A couple weeks ago, I participated in a fascial dissection with Anatomy Trains in Boulder, CO. It was my very first time working with cadavers, and a rare opportunity to see and touch real human tissue beneath the skin. This experience has touched me profoundly in ways I’ve not yet processed, and will likely inform my Structural Integration practice for years to come…
Day one, I was anxious. These were untreated cadavers, so no preservation other than freezing. I was so startled the first time they exposed a donor in the lab that I felt my heart drop!
Every morning, our master dissector Todd Garcia gave a demonstration of what we’d do for the day. This man’s skills with a knife were uncanny, and his craft was as much a skill as it was poetry.
My first time touching a body with no consciousness inside was when I touched our cadaver’s arm. Firstly, it’s cold. Having touched people all my life, I’d never been fully cognizant that people are warm. Biologically, temperature is implicit, though not often registered unless we’re checking for a fever or inflammation.

Initially this was my first surprise, until sensing the absence of control. Having touched people professionally now for almost eight years, I have seldom (if ever) felt a deadweight arm. Having years of experience asking people to soften their clench, I can attest to the challenge of letting your arm flop. The absence of a subject in the body was my biggest takeaway that I can’t yet fully comprehend, but now I suspect that the body is only a shell.
We are embodied, yes. We are in our bodies. After this last week, I’ve seen pretty hard evidence that we are not our bodies. Our flesh comes and goes from the earth, but “we” are something else. Maybe the soul belongs to the earth too, or maybe consciousness can only exist here on our planet, but I now have seen these elements separated. Game-changer.
Working in the body with a subject present is how I’ve found my living. Working with the body as an object was purely dumbfounding. In my several dreams that week, dream people were partially dissected, my subconscious archetypes were disassembled, and inanimate objects were turning into ghosts and flying away.
What floored me was, for lack of better term, the “psychic energy” emanating from handling these tissues. I don’t deny my bias, but each organ that I held in my hands released distinct feelings in my soma. When I held the brain, I felt a wiry nervousness. When I held the uterus, I felt a familiar, grounding calm come over me. When I held the heart, I felt an overwhelming sense of love which brought tears to my eyes. I know that my own intelligence has symbols associated with these objects, yet these feelings were very real.

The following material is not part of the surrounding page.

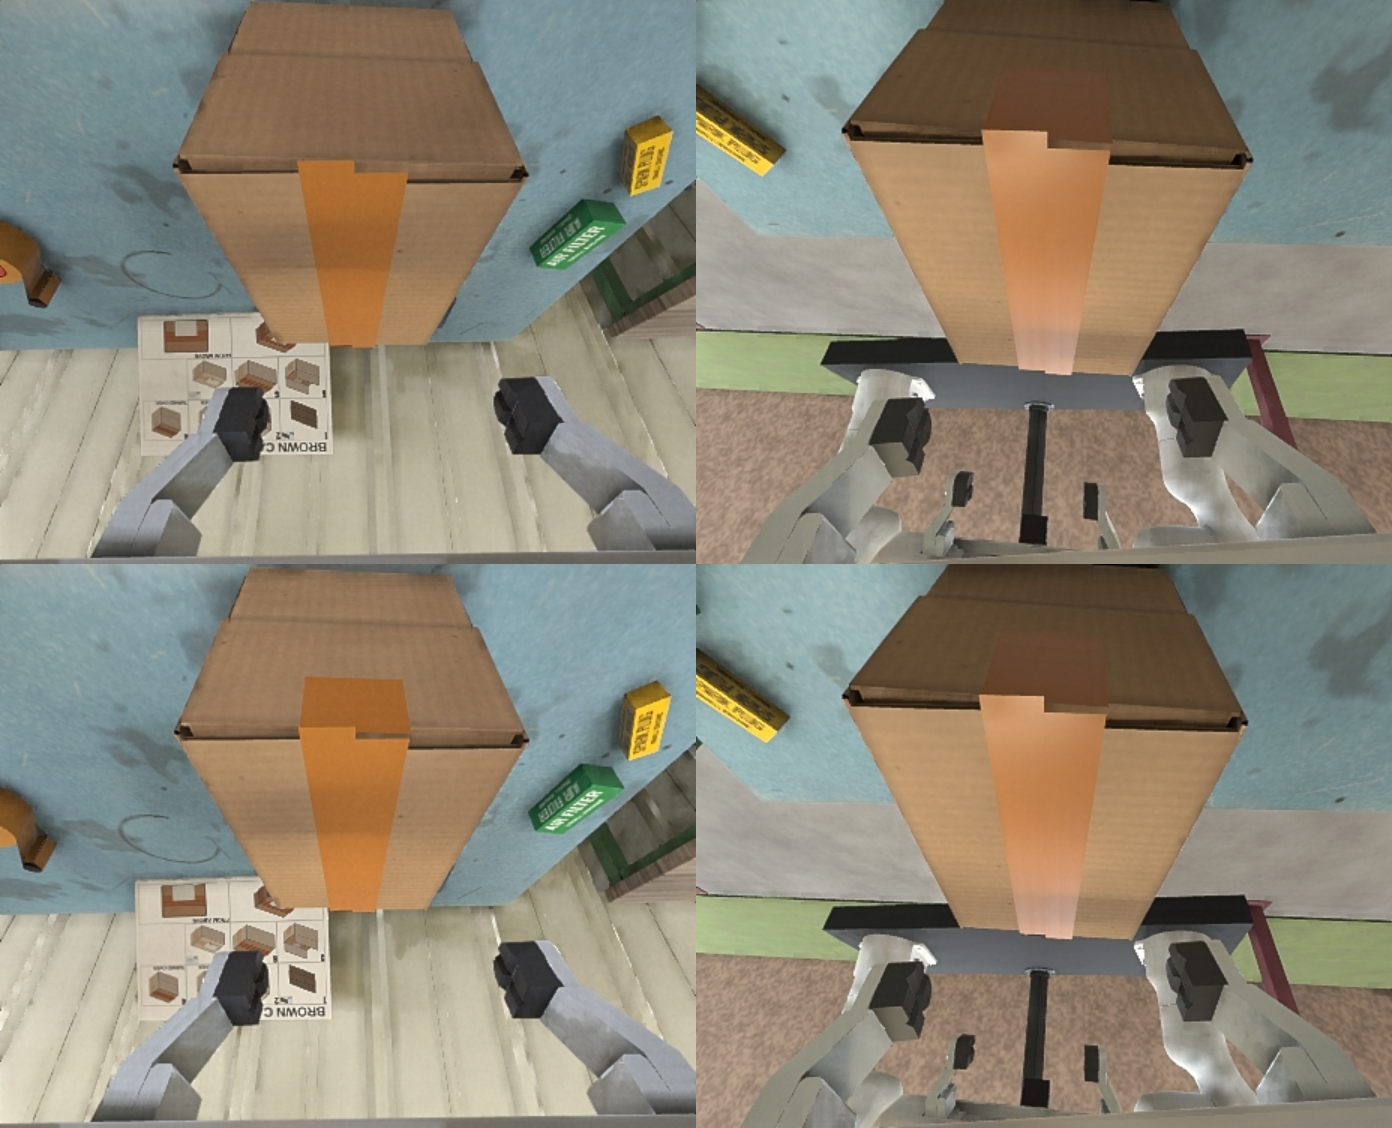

As a bodyworker, I’ve always used these inner feelings as a compass when at work, especially those felt in my gut, heart, and spine. I check in with these spaces to affirm significance in others. These opportunities in the dissection lab have solidified my affirmations even further.
What’s more, I’ve been witness to the beautiful variations in anatomy. Muscles that some have and others don’t, foreign objects either medical or unintentional, even undeveloped anatomy or congenitally defective structures, all were represented.
Even though I expected this going into the lab, I couldn’t quite anticipate how different real anatomy is from our textbooks.
Lumbar discs and vertebral bodies are GIGANTIC! The brachialis muscle is way more obvious than I ever anticipated. The appendix is so inconspicuous, I hardly even noticed it. Much of our GI viscera is brown or grey. The Dura Mater is extremely tough, and the pia mater is so mushy it could be squished by my pinky finger. Neurovascular bundles are mostly just long, red stringy noodles kinda tangled up in everything. Not only that, but most donors we worked with were so marbled with adipose tissue that I almost forgot they were once human. If something like this doesn’t compel me to eat right and move, I’m not sure what else can.
Every piece is held together by none other than- you guessed it- fascia! It really, truly, is everywhere in us. Holding our organs to our other organs, holding our lungs to our lung bags and our lung bags to our ribcage and our ribcage to our intercostals and gluing our intercostals to our Lats and so on! Bags within bags within bags!
Never again can I look at the human in the same way. I have new reverence for the gift of the body. We are truly blessed by this fleshy vehicle.